A very rare moment of truth-telling on race and the complexity of life was exhibited by the journalist Keith Richburg in his book Out of America: A Black Man Confronts Africa and this excerpt on why the problems in Africa persist,

The reason, of course, is that Africans are black. Too much criticism from white countries in the West comes dangerously close to sounding racist. And African leaders seem willing enough to play that card, constantly raising the specter of “neocolonialism.” Most Africans were born in independent black countries, but their leaders still harp about colonialism the way black America’s self-described “leaders” like to talk about slavery and Jim Crow. There’s another similarity, too. Black African leaders talk about foreign aid as if they’re entitled to it — it’s something that is due to Africa, with no strings attached — the same way many American blacks see government assistance programs as a kind of entitlement of birth. In both cases, you’re left with black people wallowing in a safety net of dependency…

Even more heretical, he expressed gratitude that his ancestors were taken to America in spite of their true status as victims because life for blacks was so much better in white, racist America than in black governed Africa.

While much can be written on the groups who are harmed by wokeness, I think it is critical to understand the impact on those who are “helped” by it. That is, to understand the sad and pernicious effects of fostering resentment in these people. The fact is that resentment is a psychological problem. To anyone I care for I always advise to try to overcome resentment, even when the person has truly suffered from injustice. Of course, Jesus’ message to love your enemies delivered at the Sermon on the Mount resonates with the perspective to eschew resentment.

To reject resentment is a primary assertion of stoics. One of my favorite quotes of Pascal through the years makes this point also through the Christian perspective.

“Thus I stretch out my arms to my saviour, who, after being foretold for four thousand years, came on earth to die and suffer for me at the time and the circumstances foretold. By his grace I peaceably await death, in the hope of being eternally united, and meanwhile I live joyfully, whether in the blessings which he is pleased to bestow on me or in the afflictions which he sends me for my own good and taught me how to endure by his example.”

I think the teaching against resentment has been expressed in many cultures.

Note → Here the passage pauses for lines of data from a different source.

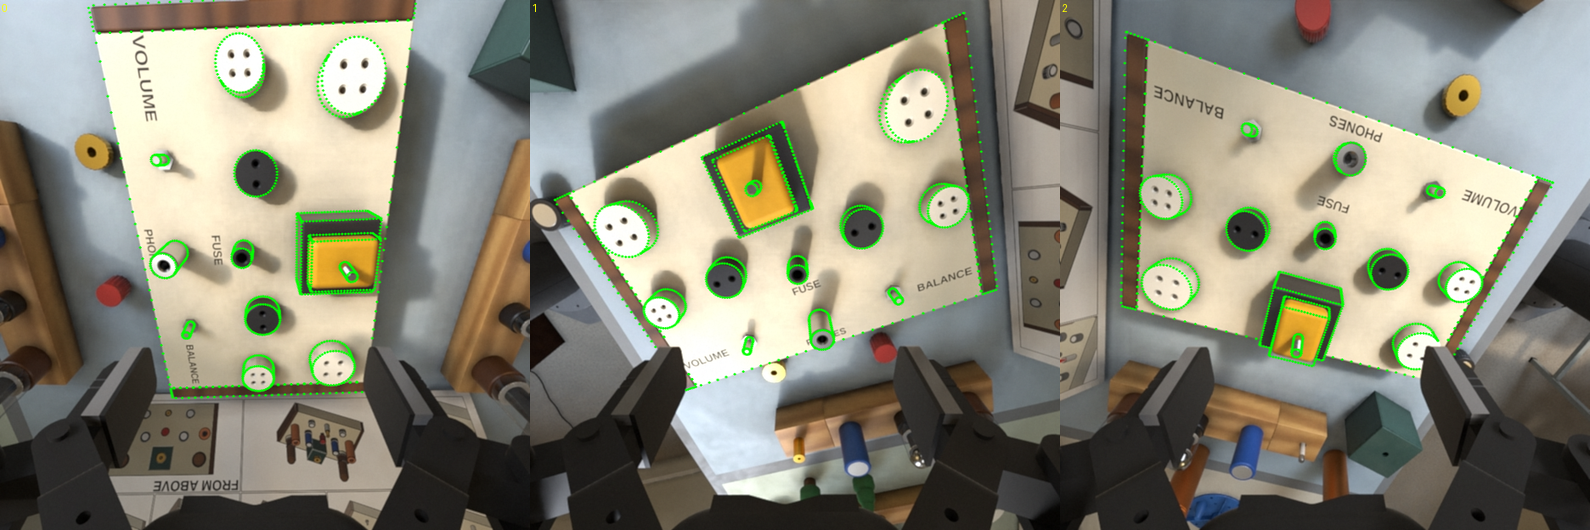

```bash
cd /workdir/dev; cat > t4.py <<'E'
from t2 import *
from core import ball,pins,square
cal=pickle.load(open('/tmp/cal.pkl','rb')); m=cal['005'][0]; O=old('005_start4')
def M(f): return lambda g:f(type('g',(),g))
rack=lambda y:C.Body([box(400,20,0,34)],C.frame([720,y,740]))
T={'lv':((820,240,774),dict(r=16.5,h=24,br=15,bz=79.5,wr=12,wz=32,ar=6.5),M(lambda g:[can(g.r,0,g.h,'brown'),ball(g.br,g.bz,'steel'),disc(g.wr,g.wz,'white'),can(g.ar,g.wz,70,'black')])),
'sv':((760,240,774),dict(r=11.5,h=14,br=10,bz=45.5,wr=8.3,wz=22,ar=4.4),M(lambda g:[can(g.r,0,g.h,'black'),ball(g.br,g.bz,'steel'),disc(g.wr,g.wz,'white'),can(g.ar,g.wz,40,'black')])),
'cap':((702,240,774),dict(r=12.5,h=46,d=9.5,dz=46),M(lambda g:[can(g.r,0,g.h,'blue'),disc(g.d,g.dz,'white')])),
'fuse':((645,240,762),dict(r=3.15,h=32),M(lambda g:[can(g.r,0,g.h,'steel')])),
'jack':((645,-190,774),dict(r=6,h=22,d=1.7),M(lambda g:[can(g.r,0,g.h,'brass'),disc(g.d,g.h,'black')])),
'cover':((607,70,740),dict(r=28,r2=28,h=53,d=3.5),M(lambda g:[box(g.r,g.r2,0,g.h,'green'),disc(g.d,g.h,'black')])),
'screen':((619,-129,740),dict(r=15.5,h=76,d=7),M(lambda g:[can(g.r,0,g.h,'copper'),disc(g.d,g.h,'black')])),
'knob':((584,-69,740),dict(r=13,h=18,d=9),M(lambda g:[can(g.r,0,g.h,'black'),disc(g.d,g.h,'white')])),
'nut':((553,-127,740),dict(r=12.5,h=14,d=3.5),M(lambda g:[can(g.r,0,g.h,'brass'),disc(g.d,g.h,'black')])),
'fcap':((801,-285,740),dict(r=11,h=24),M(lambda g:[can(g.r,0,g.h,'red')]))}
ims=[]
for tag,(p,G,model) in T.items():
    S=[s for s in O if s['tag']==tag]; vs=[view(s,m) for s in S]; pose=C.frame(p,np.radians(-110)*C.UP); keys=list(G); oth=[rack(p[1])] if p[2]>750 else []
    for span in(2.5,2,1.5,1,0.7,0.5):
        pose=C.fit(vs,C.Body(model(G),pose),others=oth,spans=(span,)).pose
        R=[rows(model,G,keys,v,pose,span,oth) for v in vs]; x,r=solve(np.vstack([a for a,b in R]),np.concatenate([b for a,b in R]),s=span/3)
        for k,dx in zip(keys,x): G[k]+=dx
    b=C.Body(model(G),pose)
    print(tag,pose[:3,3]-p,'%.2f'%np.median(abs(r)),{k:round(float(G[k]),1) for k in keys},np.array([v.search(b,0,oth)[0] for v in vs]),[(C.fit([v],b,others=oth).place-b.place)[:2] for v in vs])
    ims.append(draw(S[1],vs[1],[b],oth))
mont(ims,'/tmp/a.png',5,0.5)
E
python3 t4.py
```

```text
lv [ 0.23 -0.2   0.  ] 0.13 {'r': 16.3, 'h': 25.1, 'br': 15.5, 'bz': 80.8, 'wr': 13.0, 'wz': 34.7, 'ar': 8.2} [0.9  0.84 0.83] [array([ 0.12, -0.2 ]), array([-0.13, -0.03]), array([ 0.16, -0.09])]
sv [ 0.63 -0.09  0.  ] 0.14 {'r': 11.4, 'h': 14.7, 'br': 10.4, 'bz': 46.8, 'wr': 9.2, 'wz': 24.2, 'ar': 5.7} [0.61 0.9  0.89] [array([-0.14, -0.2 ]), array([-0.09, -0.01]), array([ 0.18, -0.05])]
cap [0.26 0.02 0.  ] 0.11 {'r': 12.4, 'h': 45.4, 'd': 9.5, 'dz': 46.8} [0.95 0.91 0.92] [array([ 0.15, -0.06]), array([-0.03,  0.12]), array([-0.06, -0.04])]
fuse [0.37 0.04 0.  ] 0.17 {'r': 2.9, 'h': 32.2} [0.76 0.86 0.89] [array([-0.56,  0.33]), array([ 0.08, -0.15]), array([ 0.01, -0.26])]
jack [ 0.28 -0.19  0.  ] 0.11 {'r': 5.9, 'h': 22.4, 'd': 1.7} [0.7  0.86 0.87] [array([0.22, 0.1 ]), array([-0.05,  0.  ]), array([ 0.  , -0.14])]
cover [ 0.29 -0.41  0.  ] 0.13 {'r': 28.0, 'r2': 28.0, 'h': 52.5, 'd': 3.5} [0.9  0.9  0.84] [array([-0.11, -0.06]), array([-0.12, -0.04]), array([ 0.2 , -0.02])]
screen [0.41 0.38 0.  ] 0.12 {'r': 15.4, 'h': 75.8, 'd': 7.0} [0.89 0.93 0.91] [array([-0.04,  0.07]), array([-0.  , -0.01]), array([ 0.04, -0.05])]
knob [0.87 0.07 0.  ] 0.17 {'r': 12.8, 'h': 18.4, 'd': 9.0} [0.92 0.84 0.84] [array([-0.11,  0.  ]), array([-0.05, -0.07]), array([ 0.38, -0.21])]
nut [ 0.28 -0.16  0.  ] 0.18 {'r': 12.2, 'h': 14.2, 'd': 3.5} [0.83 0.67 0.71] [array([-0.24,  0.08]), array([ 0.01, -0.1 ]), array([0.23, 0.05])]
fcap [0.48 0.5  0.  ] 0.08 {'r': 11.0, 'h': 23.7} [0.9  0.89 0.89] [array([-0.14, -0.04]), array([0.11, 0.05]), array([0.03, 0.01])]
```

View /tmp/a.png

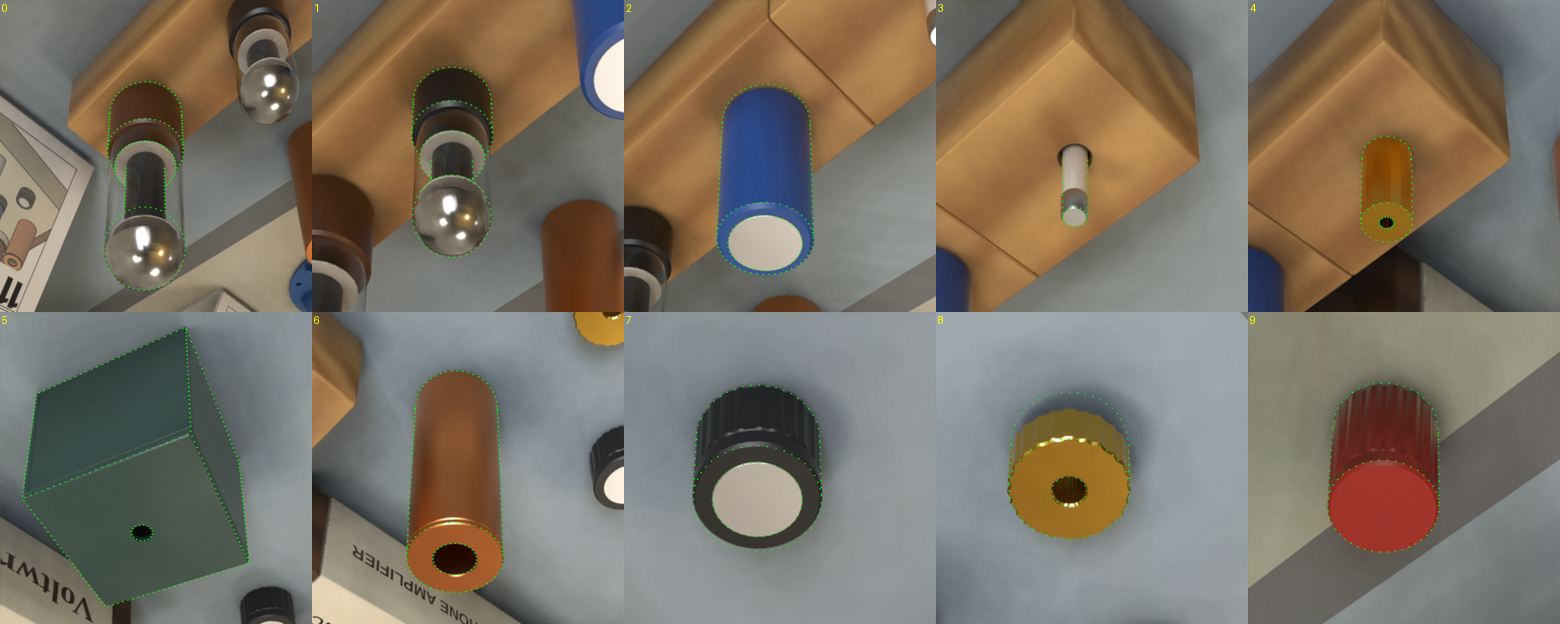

For example, the Bengali/English writer Nirad Chaudhuri wrote this passage in the second volume of his autobiography “Thy Hand, Great Anarch! India 1921-1952,”

“I have learnt the significance of suffering without understanding why it should be the lot of human beings to have it inflicted on them. It does not regard innocence, nor wrongdoing, but comes upon all impartially. It seems to be some natural, inescapable phenomenon like storms, floods, earthquakes, or volcanic eruptions. Looking upon it in this light, I have come to feel that there is nothing more cowardly than to nurse a grievance for it. Above all, I have come to hold that it is frivolity of the worst kind to air cheap compassion over it. There are only two victories over suffering offered to man: either to rise above it or to submit to it without complaining. That is being Homo sapiens in the first instance.”

Unfortunately we are living in a culture of resentment. Young minds are being formed by a zeitgeist of resentment. Yet, to encourage resentment in individuals and groups is truly madness, portending evil for everyone.